The key to a significant improvement in AHT is all about having the right information at the ready. That’s why UJET is designed to make customer support vastly more efficient by:

  • Identifying customers instantly with Touch ID fingerprint verification using SmartActions
  • Utilizing practical AI solutions like Virtual Agent to resolve simple requests so live agents can focus on more complex tasks
  • Providing agents with all of your CRM's historical context about the customer, including purchase history, customer status, app version, and last action taken
  • Encouraging agents to use Agent Assist to search your company's knowledge base for relevant help center articles and to automate after-call tasks like transcriptions and summarization
  • Supporting real-time photo and video sharing that lend immediate context the customer's issue

At the end of the day, however, if a customer complaint is serious and they're at risk of churning, your agents should feel empowered to take as much time as they need to resolve the concern and provide excellent service.

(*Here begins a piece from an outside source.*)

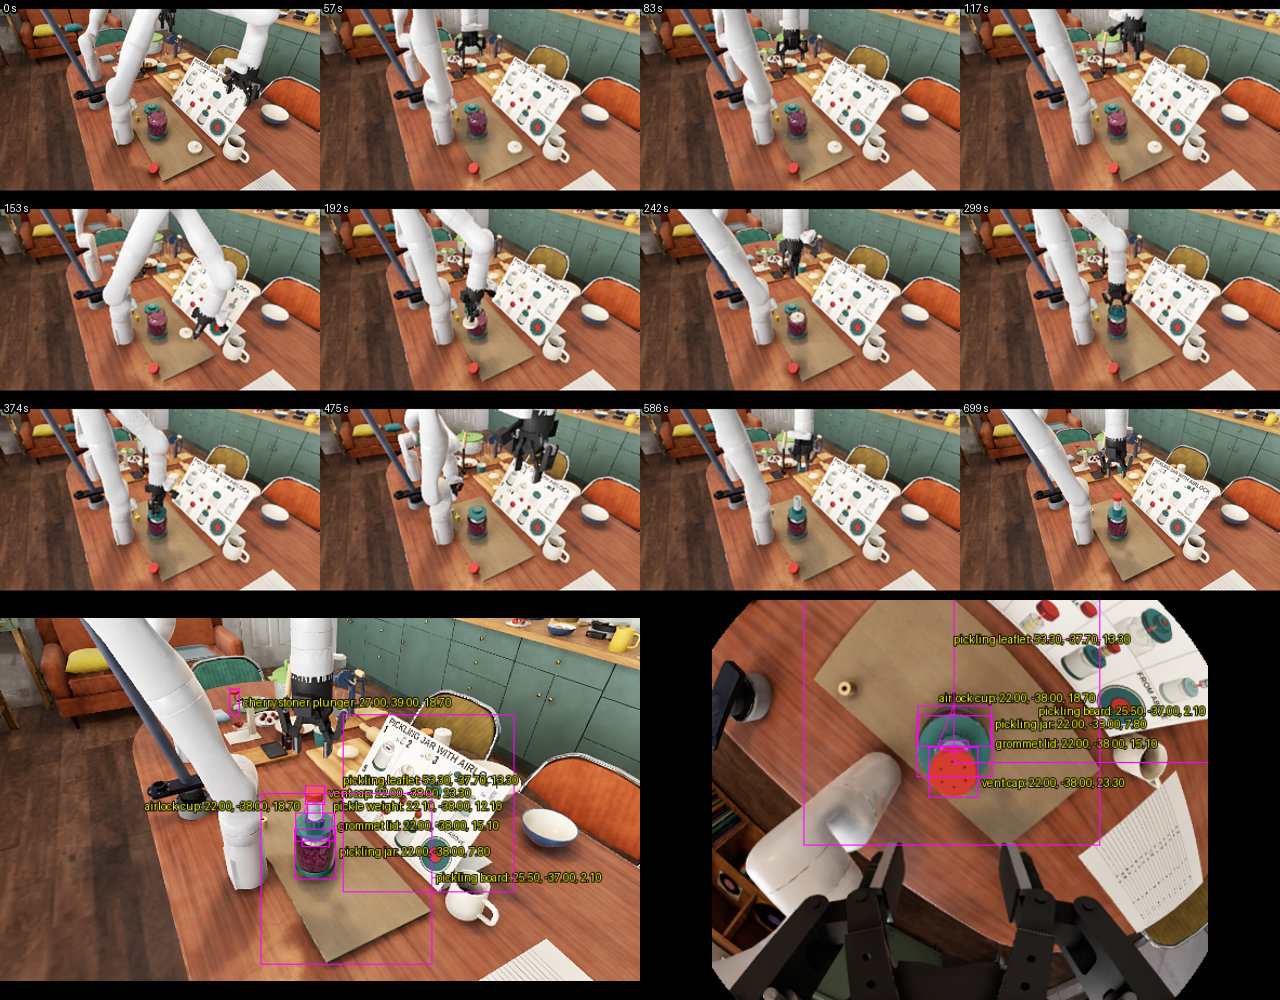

Reducing AHT should never be prioritized above your customer experience. Verint recommends balancing AHT with other metrics like first call resolution (FCR) on an agent's score card to get a holistic view of the agent's performance, rather than just focusing on one metric.

Customer happiness is the product of many factors

Happiness is dependent on experience, interpretation and perception which makes it complicated and difficult to understand. But as a business, to be successful, you need to understand it in order to improve it.

This is why CSAT, NPS, and CES are extremely valuable and popular measures. They simplify the complexity and give businesses reliable—and proven—measures to take action on.

But of course, improving your NPS, CSAT and CES scores can go much deeper. As discussed, it’s the product of analyzing and iterating on several metrics that affect your customers’ satisfaction and happiness. It’s a process, but it’s worthwhile for businesses that care about growing and evolving at a constant rate.